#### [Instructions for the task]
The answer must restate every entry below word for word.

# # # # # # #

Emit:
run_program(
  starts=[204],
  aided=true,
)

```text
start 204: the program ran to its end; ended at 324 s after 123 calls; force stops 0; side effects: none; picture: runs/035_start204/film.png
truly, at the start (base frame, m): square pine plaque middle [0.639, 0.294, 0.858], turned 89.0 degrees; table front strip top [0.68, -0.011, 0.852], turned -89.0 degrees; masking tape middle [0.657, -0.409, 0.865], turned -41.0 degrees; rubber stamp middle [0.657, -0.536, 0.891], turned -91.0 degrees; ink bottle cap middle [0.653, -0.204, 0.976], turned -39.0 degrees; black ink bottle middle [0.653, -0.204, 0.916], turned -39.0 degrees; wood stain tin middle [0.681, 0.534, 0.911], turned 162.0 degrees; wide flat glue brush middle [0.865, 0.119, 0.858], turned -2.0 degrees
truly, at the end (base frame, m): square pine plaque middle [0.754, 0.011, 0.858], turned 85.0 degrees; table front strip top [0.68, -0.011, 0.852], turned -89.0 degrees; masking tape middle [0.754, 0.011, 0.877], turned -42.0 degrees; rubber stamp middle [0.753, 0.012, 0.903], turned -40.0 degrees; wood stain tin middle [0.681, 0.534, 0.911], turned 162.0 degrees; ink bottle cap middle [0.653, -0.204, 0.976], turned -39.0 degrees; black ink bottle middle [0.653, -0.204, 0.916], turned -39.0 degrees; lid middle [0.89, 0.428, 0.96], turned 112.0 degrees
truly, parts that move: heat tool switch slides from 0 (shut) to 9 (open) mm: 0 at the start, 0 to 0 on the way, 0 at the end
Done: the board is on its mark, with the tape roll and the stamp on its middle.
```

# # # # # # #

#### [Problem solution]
Emit:
run_program(
  starts=[204],
  aided=true,
)

```text
start 204: the program ran to its end; ended at 324 s after 123 calls; force stops 0; side effects: none; picture: runs/035_start204/film.png
truly, at the start (base frame, m): square pine plaque middle [0.639, 0.294, 0.858], turned 89.0 degrees; table front strip top [0.68, -0.011, 0.852], turned -89.0 degrees; masking tape middle [0.657, -0.409, 0.865], turned -41.0 degrees; rubber stamp middle [0.657, -0.536, 0.891], turned -91.0 degrees; ink bottle cap middle [0.653, -0.204, 0.976], turned -39.0 degrees; black ink bottle middle [0.653, -0.204, 0.916], turned -39.0 degrees; wood stain tin middle [0.681, 0.534, 0.911], turned 162.0 degrees; wide flat glue brush middle [0.865, 0.119, 0.858], turned -2.0 degrees
truly, at the end (base frame, m): square pine plaque middle [0.754, 0.011, 0.858], turned 85.0 degrees; table front strip top [0.68, -0.011, 0.852], turned -89.0 degrees; masking tape middle [0.754, 0.011, 0.877], turned -42.0 degrees; rubber stamp middle [0.753, 0.012, 0.903], turned -40.0 degrees; wood stain tin middle [0.681, 0.534, 0.911], turned 162.0 degrees; ink bottle cap middle [0.653, -0.204, 0.976], turned -39.0 degrees; black ink bottle middle [0.653, -0.204, 0.916], turned -39.0 degrees; lid middle [0.89, 0.428, 0.96], turned 112.0 degrees
truly, parts that move: heat tool switch slides from 0 (shut) to 9 (open) mm: 0 at the start, 0 to 0 on the way, 0 at the end
Done: the board is on its mark, with the tape roll and the stamp on its middle.
```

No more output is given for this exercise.